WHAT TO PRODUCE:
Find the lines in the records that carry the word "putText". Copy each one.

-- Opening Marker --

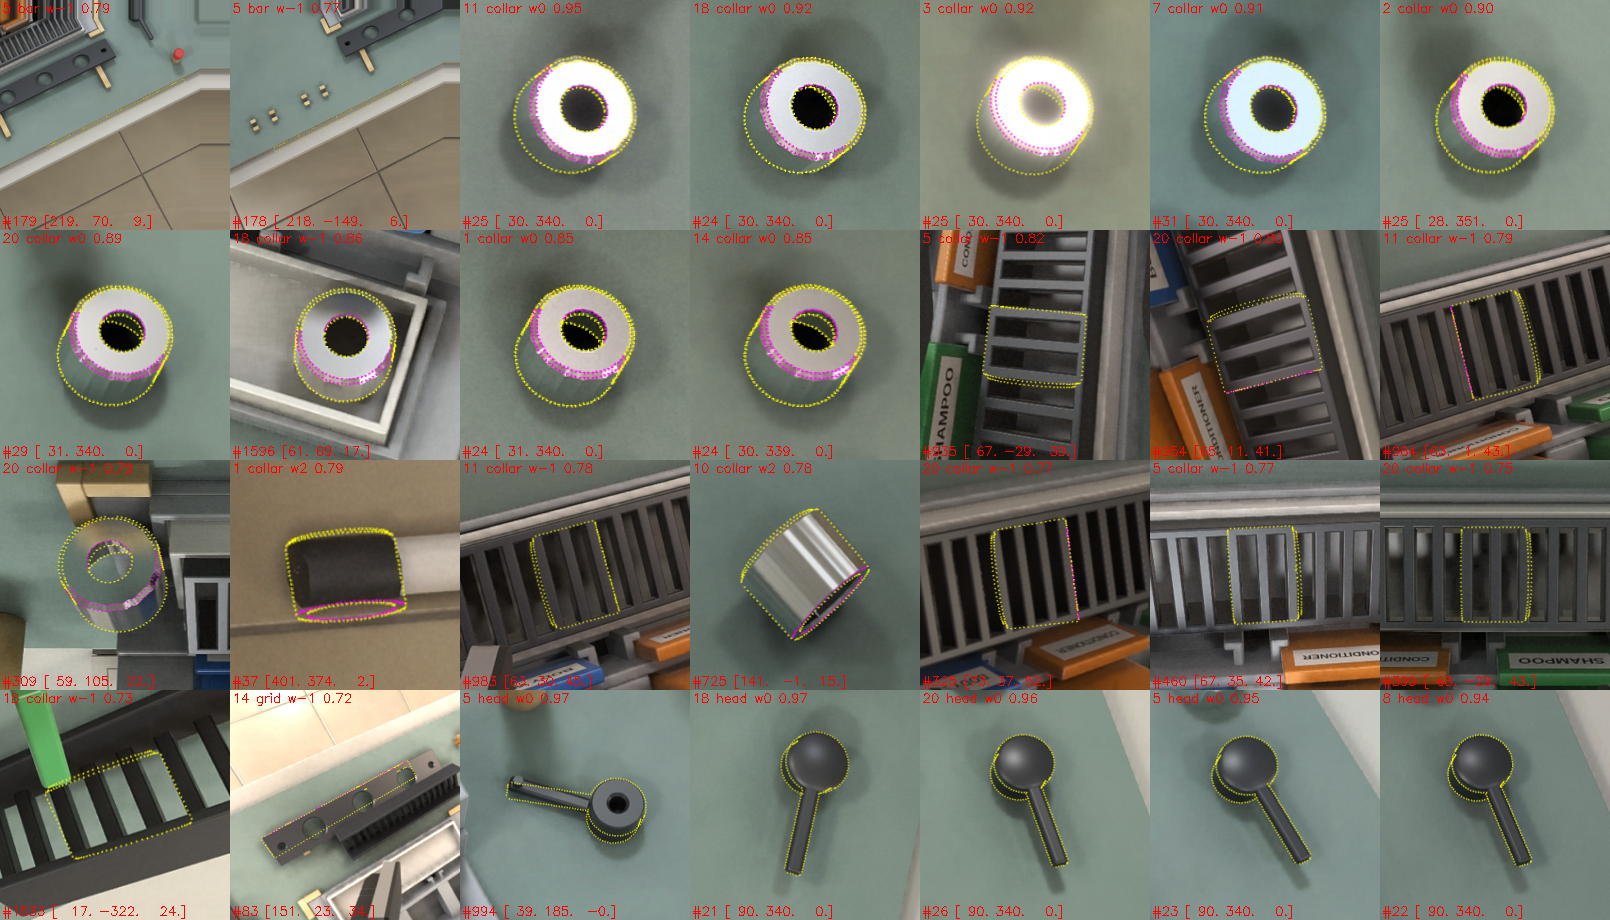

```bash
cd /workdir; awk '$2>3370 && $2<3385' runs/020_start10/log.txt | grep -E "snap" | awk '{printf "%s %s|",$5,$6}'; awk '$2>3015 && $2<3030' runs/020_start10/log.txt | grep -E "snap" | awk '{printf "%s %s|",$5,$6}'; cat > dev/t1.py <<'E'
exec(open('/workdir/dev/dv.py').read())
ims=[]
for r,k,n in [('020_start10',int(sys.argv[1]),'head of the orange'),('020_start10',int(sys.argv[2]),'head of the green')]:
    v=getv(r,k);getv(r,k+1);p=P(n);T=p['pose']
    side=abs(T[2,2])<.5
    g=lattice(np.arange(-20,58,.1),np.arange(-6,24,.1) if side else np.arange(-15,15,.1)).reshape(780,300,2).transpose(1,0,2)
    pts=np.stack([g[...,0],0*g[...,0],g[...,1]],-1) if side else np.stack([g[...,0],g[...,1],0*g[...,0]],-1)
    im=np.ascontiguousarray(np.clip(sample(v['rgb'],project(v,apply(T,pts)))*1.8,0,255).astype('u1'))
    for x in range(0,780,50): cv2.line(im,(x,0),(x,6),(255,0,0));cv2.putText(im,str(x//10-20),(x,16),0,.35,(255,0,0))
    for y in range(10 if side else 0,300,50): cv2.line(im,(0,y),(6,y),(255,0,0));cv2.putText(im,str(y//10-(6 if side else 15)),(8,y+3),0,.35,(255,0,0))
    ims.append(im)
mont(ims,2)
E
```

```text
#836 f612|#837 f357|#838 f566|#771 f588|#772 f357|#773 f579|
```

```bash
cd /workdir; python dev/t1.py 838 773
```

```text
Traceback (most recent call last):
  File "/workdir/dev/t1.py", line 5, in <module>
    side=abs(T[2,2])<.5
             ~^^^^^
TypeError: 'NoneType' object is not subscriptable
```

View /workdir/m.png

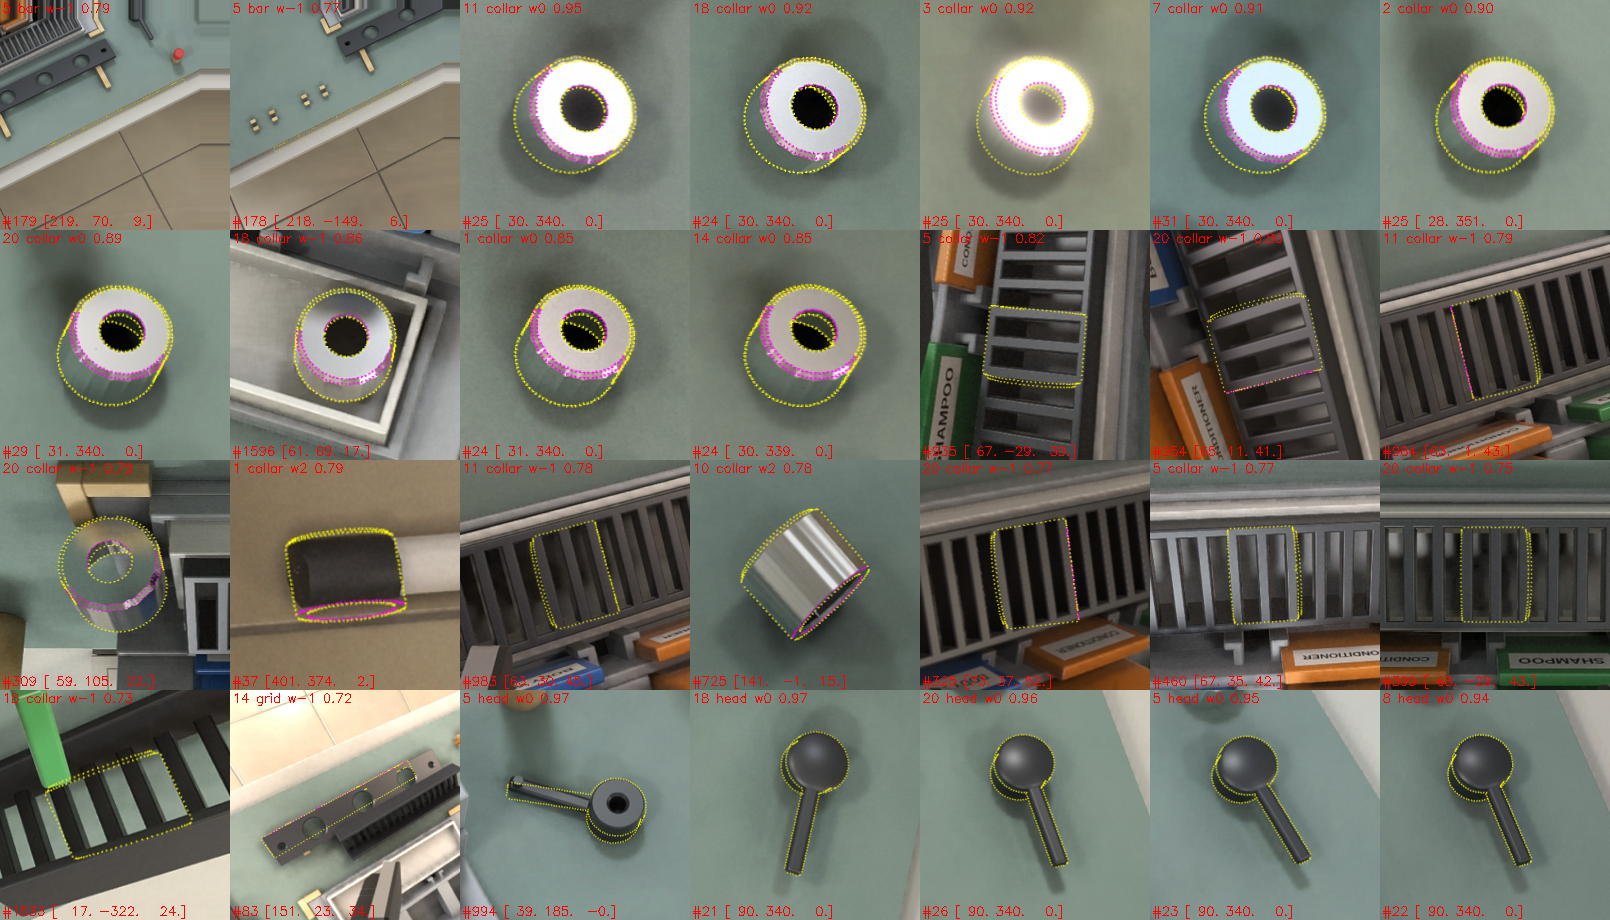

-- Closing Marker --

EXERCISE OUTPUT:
    for x in range(0,780,50): cv2.line(im,(x,0),(x,6),(255,0,0));cv2.putText(im,str(x//10-20),(x,16),0,.35,(255,0,0))
    for y in range(10 if side else 0,300,50): cv2.line(im,(0,y),(6,y),(255,0,0));cv2.putText(im,str(y//10-(6 if side else 15)),(8,y+3),0,.35,(255,0,0))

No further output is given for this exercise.